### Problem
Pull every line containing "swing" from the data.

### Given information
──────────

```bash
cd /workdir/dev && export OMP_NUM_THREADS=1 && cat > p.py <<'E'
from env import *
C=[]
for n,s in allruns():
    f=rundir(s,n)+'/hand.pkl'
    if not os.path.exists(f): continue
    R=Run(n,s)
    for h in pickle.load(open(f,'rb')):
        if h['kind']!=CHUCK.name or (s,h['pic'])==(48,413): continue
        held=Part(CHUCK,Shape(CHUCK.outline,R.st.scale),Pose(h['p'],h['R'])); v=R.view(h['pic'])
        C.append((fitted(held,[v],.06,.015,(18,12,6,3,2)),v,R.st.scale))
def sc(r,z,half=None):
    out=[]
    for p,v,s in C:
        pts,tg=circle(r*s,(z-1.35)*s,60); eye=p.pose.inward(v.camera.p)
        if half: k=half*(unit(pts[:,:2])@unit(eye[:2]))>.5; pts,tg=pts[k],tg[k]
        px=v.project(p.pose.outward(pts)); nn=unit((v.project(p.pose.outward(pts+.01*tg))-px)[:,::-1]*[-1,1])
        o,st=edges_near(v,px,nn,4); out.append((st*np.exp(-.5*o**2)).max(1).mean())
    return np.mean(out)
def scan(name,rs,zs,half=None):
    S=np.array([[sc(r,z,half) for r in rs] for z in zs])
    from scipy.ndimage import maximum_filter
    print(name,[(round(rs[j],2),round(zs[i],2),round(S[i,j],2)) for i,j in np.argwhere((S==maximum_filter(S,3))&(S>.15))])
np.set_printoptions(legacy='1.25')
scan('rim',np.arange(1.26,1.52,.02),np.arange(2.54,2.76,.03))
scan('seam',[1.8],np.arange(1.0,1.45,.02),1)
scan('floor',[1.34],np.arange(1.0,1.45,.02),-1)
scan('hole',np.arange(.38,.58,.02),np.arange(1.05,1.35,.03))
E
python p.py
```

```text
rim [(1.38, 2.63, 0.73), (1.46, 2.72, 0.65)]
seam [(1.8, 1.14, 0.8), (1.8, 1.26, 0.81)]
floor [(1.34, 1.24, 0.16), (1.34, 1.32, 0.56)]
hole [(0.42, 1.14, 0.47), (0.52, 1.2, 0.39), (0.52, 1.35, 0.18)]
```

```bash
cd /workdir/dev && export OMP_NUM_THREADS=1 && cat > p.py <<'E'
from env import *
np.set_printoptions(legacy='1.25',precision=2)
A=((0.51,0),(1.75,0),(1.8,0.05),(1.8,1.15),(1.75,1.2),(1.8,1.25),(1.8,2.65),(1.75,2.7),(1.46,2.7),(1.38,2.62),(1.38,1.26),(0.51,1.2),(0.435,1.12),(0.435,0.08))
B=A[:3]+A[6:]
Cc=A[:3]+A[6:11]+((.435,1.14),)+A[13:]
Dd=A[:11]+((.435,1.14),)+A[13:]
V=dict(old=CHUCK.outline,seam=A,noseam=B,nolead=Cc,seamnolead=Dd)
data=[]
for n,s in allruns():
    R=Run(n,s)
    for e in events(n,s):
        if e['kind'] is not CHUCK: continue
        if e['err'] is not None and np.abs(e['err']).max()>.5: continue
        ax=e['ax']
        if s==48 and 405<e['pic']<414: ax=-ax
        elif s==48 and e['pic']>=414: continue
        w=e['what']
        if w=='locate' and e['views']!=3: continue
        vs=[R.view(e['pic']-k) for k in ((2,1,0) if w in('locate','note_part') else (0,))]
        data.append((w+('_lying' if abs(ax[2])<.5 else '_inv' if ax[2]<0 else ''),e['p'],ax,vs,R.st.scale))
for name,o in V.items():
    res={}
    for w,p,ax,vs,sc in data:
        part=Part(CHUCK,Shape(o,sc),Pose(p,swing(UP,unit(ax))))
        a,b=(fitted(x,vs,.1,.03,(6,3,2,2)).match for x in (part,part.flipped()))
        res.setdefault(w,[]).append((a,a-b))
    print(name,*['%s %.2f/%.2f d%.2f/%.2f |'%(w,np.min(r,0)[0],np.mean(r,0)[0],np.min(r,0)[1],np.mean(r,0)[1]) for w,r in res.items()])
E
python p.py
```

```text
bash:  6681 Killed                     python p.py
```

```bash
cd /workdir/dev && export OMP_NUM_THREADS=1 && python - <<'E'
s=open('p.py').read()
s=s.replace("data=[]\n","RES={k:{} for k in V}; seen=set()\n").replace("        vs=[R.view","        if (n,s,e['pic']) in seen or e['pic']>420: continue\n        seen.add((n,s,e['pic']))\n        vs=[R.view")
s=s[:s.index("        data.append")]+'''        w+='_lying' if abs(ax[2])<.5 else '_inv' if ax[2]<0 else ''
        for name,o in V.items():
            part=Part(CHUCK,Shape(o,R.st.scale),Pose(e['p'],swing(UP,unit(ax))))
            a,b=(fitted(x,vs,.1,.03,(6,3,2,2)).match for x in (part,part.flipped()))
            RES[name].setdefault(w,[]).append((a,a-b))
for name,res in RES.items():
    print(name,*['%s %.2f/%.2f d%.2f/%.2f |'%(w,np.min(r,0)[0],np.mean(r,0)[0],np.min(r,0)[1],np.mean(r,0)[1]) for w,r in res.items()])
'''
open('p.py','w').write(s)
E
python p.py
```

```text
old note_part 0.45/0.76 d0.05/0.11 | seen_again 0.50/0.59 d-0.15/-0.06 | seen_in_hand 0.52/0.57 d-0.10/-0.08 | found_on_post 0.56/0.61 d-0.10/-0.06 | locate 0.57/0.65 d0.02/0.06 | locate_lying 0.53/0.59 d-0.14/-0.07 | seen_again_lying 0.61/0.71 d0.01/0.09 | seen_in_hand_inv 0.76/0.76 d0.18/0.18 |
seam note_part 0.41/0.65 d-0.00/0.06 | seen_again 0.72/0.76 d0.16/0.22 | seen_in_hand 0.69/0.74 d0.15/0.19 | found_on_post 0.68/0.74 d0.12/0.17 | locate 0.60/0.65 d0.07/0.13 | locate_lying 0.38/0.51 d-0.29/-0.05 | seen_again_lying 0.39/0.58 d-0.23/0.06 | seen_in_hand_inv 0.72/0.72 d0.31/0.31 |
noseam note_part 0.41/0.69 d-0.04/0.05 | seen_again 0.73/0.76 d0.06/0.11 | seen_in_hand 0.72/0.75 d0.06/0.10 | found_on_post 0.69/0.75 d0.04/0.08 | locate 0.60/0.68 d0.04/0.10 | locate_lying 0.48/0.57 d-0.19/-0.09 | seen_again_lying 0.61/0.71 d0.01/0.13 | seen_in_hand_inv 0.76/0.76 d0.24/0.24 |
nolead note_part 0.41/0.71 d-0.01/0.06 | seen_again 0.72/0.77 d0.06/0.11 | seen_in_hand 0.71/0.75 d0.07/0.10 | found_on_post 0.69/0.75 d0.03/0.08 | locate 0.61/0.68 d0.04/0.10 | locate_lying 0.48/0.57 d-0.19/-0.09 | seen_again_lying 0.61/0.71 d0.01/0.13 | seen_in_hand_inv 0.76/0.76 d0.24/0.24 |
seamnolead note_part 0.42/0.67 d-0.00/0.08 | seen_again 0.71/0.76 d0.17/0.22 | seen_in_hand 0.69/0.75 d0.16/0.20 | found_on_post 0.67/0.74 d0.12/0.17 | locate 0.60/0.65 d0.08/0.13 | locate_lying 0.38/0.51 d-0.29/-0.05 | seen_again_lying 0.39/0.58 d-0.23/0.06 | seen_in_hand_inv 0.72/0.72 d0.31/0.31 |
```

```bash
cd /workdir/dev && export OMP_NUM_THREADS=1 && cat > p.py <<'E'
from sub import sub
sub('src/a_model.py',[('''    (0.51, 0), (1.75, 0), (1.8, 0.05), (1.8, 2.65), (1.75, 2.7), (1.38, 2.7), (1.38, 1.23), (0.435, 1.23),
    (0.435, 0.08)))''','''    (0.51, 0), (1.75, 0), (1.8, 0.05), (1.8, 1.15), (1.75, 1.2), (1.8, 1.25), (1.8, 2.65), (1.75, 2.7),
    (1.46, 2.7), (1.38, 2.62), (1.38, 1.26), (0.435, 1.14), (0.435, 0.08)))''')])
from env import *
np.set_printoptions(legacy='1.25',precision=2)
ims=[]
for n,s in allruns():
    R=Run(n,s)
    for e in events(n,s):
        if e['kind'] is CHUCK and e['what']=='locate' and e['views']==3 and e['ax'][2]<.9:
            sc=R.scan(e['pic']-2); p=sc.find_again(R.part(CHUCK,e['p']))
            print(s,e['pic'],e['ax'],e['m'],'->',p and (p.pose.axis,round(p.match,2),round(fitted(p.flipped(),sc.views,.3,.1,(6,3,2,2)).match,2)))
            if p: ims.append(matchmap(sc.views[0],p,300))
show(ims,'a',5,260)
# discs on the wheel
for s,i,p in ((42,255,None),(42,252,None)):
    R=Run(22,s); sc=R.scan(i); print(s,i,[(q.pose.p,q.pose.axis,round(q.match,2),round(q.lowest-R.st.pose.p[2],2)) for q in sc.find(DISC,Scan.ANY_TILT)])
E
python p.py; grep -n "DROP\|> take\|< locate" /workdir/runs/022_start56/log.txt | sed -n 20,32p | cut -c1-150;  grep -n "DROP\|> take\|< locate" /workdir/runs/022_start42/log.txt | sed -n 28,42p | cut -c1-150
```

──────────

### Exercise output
        part=Part(CHUCK,Shape(o,sc),Pose(p,swing(UP,unit(ax))))
            part=Part(CHUCK,Shape(o,R.st.scale),Pose(e['p'],swing(UP,unit(ax))))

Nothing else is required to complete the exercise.